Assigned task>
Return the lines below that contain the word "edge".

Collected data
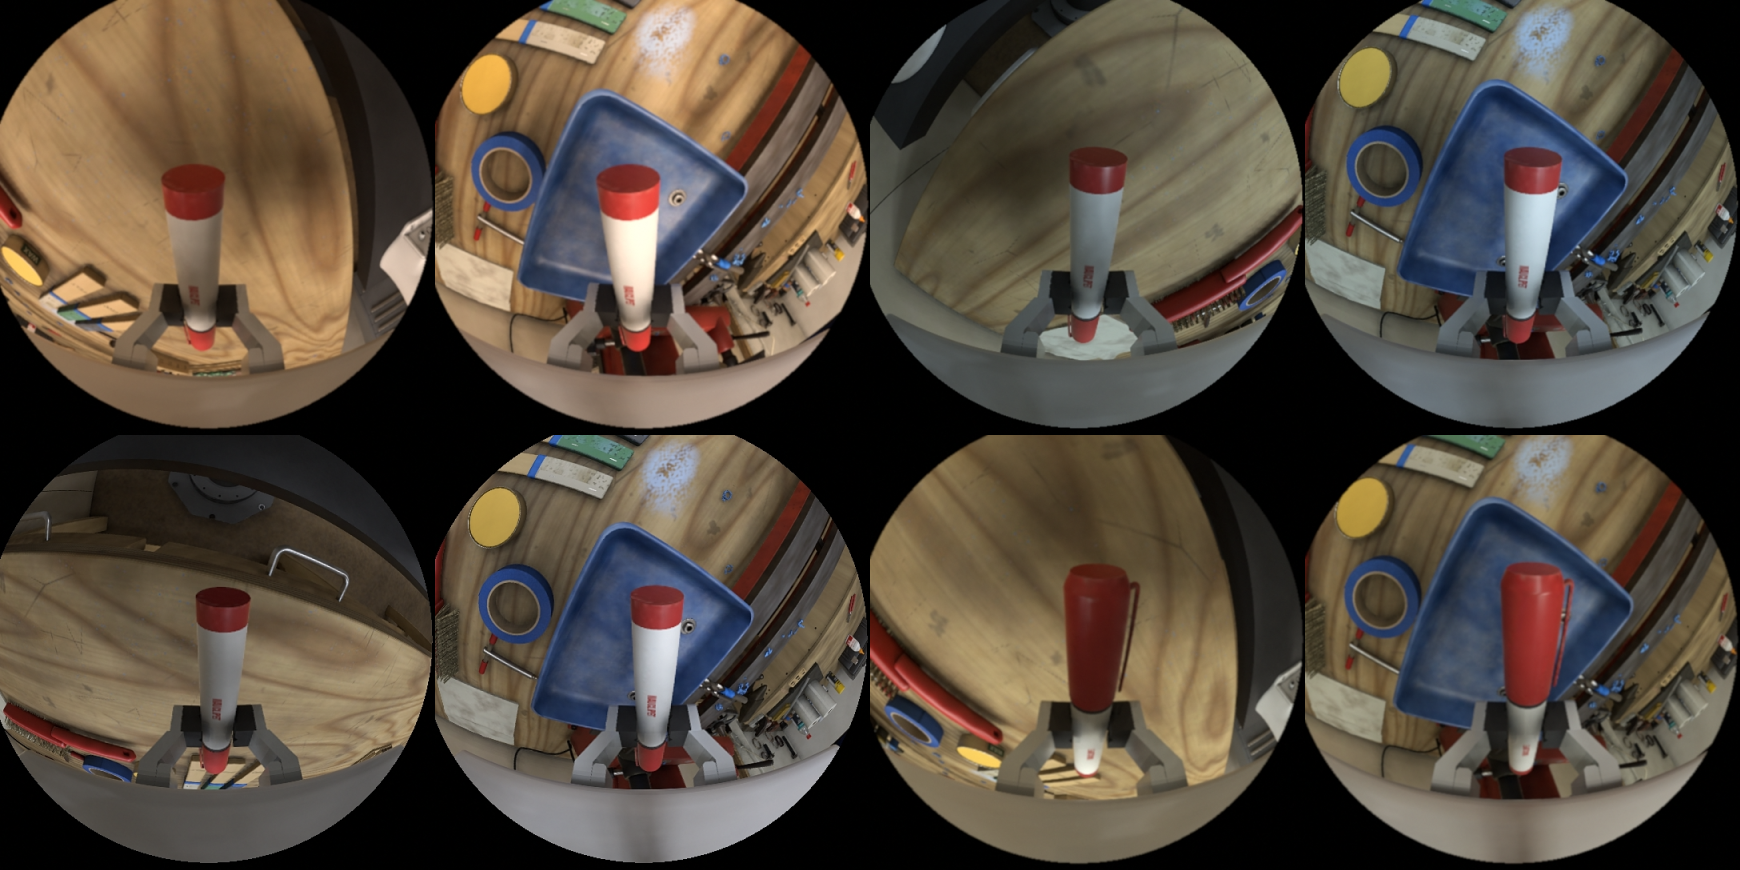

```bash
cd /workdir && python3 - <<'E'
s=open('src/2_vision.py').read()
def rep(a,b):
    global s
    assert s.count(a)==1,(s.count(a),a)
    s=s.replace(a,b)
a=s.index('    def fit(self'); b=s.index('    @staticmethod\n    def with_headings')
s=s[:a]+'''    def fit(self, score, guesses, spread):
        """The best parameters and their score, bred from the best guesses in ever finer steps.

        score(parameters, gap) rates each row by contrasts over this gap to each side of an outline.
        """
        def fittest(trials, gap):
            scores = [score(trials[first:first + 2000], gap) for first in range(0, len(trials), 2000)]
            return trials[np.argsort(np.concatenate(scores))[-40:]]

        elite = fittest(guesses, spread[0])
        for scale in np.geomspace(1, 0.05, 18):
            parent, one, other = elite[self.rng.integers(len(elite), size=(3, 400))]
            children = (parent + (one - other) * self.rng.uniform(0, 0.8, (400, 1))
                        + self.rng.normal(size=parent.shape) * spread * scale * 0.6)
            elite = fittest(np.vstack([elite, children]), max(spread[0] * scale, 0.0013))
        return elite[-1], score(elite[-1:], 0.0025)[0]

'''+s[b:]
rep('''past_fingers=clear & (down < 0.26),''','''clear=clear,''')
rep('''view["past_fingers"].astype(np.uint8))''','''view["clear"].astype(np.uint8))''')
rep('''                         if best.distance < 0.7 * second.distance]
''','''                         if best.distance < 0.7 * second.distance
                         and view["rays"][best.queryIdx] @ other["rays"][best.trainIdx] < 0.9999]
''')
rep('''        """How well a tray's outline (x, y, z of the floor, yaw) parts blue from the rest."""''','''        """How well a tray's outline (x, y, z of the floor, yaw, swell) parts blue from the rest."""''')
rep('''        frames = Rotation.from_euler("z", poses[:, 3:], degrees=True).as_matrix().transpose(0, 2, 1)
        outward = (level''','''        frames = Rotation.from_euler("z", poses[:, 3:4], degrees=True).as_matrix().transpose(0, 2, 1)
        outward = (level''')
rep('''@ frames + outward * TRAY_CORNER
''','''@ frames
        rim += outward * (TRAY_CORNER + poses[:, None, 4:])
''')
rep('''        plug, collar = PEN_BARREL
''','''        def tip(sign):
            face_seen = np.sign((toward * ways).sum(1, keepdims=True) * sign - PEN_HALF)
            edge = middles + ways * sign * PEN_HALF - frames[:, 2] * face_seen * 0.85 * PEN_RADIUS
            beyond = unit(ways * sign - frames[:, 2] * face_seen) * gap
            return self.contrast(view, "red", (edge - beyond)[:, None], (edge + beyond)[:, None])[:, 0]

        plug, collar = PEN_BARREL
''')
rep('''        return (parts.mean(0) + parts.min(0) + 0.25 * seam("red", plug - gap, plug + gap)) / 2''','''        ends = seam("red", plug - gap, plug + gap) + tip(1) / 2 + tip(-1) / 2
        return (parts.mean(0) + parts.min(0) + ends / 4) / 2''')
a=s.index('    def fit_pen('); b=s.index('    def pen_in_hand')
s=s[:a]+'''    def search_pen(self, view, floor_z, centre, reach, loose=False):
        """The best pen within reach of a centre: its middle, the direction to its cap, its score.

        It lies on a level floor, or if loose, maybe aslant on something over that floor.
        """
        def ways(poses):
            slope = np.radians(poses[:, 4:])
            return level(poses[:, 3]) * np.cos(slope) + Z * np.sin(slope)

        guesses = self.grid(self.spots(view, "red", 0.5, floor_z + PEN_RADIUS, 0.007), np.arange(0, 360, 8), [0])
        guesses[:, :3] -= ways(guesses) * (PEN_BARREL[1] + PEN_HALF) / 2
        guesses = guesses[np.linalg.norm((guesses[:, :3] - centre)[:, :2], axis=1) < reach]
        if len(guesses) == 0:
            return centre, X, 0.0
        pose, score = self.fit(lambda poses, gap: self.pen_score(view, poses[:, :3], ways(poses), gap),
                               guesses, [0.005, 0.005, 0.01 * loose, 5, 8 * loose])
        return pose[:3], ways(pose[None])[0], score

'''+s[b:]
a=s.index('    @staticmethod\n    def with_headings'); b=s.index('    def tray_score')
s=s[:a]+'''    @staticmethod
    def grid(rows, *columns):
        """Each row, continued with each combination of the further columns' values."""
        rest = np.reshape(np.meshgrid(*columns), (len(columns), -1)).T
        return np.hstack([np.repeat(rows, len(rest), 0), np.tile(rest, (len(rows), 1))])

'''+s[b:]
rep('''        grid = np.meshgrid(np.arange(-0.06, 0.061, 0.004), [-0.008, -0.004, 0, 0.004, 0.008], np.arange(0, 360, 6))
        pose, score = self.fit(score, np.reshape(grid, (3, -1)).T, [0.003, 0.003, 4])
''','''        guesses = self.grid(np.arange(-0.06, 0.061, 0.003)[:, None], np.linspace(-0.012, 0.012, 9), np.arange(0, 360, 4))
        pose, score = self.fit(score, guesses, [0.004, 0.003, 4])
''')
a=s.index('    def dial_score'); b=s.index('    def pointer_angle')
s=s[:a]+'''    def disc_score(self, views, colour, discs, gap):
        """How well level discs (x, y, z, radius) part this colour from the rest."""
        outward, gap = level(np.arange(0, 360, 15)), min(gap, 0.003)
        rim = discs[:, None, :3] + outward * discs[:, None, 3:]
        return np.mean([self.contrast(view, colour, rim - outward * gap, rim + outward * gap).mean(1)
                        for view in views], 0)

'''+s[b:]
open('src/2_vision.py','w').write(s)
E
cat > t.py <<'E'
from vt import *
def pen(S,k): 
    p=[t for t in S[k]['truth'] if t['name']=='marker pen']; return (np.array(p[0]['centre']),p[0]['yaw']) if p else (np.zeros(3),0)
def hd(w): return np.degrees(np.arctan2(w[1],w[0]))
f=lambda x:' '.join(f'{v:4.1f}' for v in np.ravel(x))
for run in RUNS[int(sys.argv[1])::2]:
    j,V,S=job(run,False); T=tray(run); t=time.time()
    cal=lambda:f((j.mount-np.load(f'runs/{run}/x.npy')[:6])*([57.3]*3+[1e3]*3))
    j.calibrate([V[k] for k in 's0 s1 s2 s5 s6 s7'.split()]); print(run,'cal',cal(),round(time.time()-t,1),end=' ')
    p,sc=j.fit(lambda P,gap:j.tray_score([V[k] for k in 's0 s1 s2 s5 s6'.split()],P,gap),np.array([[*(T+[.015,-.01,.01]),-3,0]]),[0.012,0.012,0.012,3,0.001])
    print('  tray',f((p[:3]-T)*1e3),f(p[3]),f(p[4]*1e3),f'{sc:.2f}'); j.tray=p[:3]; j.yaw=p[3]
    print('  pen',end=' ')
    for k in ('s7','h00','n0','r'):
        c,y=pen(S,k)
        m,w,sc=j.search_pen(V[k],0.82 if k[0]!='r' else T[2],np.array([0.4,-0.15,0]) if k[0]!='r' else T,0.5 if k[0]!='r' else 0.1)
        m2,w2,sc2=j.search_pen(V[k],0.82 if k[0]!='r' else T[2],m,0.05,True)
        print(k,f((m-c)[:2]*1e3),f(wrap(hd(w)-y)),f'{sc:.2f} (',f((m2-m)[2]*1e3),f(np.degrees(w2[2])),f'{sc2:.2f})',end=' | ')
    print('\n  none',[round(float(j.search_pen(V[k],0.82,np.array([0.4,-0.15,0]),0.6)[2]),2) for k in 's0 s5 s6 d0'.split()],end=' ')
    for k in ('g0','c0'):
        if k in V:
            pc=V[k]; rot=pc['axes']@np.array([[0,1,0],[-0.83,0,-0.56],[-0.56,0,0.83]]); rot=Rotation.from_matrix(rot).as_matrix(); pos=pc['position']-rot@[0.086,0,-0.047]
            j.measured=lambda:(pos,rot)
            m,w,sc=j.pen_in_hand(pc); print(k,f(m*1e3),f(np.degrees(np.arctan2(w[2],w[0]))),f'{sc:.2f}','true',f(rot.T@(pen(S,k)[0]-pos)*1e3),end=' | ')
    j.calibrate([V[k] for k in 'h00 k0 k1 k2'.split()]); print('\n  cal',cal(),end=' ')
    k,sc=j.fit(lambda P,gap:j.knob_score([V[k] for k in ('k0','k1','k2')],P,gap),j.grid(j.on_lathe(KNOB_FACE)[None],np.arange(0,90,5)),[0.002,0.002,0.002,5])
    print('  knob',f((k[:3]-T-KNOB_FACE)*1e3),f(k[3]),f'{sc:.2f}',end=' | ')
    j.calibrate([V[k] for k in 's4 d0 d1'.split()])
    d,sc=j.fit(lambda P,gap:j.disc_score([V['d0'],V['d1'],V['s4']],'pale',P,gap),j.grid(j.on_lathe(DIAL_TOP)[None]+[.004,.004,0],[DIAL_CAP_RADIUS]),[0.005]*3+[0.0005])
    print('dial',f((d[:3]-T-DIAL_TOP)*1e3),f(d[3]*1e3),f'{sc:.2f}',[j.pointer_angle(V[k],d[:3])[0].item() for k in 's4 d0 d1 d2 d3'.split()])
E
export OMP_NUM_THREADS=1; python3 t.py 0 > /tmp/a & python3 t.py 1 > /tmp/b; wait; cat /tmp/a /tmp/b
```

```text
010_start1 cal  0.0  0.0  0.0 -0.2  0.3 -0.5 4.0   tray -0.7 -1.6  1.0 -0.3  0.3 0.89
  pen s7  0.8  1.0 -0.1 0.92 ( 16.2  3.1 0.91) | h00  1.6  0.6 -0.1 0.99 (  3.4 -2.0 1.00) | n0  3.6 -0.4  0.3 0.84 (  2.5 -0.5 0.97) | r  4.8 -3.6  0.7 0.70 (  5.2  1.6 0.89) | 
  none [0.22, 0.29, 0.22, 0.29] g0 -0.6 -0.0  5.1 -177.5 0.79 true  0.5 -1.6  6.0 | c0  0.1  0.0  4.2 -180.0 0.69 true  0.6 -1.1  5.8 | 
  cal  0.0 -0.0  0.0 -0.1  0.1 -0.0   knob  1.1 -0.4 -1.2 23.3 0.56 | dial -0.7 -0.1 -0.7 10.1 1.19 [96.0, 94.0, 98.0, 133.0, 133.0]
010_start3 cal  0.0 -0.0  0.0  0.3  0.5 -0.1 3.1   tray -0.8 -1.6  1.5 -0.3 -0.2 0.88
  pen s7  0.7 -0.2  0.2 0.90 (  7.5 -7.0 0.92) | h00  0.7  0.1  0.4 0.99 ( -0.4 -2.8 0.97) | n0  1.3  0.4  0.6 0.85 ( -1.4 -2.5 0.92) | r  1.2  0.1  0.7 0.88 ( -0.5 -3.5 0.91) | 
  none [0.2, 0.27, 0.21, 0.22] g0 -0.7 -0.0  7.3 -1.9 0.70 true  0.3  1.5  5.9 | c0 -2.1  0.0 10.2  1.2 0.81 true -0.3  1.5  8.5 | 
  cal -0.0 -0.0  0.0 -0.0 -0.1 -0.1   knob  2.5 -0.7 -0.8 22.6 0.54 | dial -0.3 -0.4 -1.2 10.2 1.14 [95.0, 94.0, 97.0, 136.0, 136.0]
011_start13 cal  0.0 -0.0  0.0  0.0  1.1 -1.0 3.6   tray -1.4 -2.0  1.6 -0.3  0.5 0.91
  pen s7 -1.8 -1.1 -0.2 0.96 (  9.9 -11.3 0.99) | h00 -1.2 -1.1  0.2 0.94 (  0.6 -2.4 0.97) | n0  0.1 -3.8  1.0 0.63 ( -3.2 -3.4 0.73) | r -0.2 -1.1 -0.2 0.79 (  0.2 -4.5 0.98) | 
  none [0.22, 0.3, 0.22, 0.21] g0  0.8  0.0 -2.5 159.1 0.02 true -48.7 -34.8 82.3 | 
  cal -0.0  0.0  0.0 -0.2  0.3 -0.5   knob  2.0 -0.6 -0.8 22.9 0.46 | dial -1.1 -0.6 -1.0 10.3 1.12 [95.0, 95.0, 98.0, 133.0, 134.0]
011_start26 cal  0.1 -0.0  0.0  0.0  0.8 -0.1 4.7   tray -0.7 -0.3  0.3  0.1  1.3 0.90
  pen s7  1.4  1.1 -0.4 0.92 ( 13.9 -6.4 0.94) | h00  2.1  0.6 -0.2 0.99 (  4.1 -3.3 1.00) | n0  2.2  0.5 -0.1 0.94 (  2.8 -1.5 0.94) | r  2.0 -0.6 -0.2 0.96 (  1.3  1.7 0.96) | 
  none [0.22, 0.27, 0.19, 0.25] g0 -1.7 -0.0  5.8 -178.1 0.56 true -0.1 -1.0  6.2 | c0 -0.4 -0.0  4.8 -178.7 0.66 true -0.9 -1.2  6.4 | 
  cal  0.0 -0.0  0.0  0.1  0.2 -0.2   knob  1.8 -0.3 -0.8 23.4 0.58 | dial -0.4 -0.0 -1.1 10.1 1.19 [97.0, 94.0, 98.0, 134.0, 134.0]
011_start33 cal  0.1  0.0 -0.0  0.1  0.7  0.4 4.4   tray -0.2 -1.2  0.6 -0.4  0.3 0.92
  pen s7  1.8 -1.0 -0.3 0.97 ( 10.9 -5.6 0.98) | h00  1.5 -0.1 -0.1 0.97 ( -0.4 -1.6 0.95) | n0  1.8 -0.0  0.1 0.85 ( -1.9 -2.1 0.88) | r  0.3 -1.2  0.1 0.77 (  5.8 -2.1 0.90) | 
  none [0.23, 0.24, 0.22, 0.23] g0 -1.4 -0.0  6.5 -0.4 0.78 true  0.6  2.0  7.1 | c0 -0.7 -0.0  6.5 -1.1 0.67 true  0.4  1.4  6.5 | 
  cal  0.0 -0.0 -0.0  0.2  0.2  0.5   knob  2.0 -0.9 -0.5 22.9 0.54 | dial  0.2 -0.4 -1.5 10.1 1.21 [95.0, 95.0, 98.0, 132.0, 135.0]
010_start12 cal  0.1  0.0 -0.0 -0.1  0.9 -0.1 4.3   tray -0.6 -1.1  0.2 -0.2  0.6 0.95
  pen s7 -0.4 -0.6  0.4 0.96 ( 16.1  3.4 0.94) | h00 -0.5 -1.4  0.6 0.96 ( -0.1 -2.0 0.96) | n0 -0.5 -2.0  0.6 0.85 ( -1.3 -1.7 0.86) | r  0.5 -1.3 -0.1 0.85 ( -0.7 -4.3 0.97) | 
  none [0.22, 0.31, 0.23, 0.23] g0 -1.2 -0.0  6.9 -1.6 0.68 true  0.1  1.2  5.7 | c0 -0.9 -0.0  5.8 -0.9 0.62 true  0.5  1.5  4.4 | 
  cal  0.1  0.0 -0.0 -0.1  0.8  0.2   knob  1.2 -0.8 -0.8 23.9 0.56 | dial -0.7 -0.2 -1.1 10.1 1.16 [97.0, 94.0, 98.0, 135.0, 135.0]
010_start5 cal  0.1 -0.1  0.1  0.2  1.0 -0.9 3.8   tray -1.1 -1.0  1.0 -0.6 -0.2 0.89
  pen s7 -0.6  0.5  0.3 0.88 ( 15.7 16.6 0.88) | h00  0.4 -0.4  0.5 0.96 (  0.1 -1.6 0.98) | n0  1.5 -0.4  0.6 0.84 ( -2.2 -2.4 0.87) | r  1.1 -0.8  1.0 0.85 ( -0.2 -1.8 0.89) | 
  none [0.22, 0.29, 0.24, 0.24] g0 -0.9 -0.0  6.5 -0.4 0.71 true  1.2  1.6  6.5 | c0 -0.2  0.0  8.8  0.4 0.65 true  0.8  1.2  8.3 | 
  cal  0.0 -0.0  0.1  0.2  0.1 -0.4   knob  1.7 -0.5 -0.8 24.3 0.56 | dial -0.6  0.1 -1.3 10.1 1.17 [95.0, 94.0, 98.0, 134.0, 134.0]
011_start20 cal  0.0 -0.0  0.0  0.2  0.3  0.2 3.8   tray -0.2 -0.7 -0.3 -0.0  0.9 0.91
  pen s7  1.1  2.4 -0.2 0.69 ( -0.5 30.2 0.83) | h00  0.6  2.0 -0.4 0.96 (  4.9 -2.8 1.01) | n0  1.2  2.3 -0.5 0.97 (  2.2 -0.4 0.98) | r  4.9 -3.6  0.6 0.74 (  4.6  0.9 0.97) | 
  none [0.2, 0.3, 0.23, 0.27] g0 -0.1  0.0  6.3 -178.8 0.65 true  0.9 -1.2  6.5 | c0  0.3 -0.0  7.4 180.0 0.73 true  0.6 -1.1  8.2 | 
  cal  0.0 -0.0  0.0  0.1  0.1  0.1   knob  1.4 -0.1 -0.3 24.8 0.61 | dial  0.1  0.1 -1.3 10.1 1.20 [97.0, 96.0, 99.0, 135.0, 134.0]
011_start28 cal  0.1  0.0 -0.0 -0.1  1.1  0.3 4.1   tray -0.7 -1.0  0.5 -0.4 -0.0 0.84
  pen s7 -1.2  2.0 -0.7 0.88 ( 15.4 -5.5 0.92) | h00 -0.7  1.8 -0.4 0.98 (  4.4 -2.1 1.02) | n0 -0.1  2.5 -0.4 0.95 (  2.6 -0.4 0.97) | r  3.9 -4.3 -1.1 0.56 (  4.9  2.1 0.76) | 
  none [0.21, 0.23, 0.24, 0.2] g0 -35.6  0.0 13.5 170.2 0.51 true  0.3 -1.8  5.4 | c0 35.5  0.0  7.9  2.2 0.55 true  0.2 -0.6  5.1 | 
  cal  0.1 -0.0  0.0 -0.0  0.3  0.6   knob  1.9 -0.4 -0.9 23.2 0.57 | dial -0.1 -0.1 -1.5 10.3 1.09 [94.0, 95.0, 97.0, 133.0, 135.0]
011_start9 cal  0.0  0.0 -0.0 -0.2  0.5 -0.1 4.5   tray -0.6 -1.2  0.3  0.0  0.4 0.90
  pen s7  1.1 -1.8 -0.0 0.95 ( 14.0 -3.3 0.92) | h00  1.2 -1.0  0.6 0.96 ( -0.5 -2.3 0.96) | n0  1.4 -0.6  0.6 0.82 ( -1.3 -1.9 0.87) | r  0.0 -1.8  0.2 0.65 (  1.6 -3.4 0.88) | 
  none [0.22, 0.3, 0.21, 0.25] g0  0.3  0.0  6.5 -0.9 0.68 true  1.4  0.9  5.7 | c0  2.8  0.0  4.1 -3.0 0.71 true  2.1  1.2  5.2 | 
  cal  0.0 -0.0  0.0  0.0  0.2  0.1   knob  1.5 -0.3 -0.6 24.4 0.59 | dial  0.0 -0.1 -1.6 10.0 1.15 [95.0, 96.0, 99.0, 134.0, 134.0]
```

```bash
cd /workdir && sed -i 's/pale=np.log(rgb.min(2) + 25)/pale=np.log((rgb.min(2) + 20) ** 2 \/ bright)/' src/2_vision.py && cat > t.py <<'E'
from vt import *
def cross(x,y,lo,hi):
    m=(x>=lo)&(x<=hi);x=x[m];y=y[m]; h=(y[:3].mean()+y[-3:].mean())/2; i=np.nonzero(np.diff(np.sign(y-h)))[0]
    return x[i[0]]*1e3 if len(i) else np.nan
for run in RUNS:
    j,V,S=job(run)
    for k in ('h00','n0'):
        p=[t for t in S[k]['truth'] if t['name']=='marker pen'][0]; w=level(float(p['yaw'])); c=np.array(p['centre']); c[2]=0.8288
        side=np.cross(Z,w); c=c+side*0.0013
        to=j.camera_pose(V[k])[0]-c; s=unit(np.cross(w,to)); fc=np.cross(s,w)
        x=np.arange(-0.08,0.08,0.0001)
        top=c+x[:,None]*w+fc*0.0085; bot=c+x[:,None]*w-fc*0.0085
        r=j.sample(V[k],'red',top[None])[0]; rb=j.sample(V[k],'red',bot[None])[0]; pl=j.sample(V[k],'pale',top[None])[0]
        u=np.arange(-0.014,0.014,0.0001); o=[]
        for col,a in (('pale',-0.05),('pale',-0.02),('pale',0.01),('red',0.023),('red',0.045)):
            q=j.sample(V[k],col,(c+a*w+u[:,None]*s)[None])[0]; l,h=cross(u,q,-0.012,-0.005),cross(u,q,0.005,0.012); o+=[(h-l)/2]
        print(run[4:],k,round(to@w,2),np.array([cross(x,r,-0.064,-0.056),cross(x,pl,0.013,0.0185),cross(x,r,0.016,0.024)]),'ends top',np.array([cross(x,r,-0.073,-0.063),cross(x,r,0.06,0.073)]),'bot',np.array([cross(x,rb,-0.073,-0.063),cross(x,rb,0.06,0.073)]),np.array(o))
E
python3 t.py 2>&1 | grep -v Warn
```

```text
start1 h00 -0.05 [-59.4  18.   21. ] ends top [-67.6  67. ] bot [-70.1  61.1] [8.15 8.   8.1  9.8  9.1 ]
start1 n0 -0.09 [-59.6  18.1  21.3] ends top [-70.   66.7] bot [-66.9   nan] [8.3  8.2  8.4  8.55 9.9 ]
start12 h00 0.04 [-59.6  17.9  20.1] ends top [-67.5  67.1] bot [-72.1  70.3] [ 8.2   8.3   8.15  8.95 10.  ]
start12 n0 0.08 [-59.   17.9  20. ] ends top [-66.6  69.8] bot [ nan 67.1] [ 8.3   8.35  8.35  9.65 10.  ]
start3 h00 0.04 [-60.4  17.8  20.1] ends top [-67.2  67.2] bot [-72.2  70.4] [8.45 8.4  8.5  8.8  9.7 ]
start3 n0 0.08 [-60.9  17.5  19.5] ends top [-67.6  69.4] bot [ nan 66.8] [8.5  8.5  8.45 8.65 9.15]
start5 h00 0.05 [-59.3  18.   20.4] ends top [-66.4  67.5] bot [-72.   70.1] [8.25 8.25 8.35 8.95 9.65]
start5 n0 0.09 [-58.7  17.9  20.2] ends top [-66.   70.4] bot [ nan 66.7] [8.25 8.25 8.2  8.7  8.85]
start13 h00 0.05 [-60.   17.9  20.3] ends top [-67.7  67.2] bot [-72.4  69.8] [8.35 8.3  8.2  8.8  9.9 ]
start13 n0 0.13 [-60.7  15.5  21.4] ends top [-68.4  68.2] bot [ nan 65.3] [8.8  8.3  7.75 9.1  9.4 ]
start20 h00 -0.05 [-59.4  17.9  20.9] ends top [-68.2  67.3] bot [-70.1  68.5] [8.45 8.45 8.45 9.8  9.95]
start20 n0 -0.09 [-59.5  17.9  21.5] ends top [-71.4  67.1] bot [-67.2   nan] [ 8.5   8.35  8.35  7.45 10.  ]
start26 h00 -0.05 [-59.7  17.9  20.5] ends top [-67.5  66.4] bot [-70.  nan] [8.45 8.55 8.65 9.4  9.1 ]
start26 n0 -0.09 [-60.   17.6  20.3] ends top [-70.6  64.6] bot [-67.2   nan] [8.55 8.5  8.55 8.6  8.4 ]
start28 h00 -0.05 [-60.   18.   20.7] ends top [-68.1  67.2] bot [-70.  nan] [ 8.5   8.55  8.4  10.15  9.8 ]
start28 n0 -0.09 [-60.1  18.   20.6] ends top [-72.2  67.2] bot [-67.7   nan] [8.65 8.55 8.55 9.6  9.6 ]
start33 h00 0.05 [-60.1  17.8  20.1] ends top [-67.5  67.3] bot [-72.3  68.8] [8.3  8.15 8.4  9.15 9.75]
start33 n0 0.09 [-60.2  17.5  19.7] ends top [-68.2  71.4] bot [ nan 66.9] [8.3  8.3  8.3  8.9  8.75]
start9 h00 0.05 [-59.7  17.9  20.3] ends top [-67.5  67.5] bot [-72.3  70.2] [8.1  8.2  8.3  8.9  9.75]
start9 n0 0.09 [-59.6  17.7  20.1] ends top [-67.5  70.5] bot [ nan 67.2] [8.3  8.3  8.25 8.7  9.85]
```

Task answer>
            edge = middles + ways * sign * PEN_HALF - frames[:, 2] * face_seen * 0.85 * PEN_RADIUS
            return self.contrast(view, "red", (edge - beyond)[:, None], (edge + beyond)[:, None])[:, 0]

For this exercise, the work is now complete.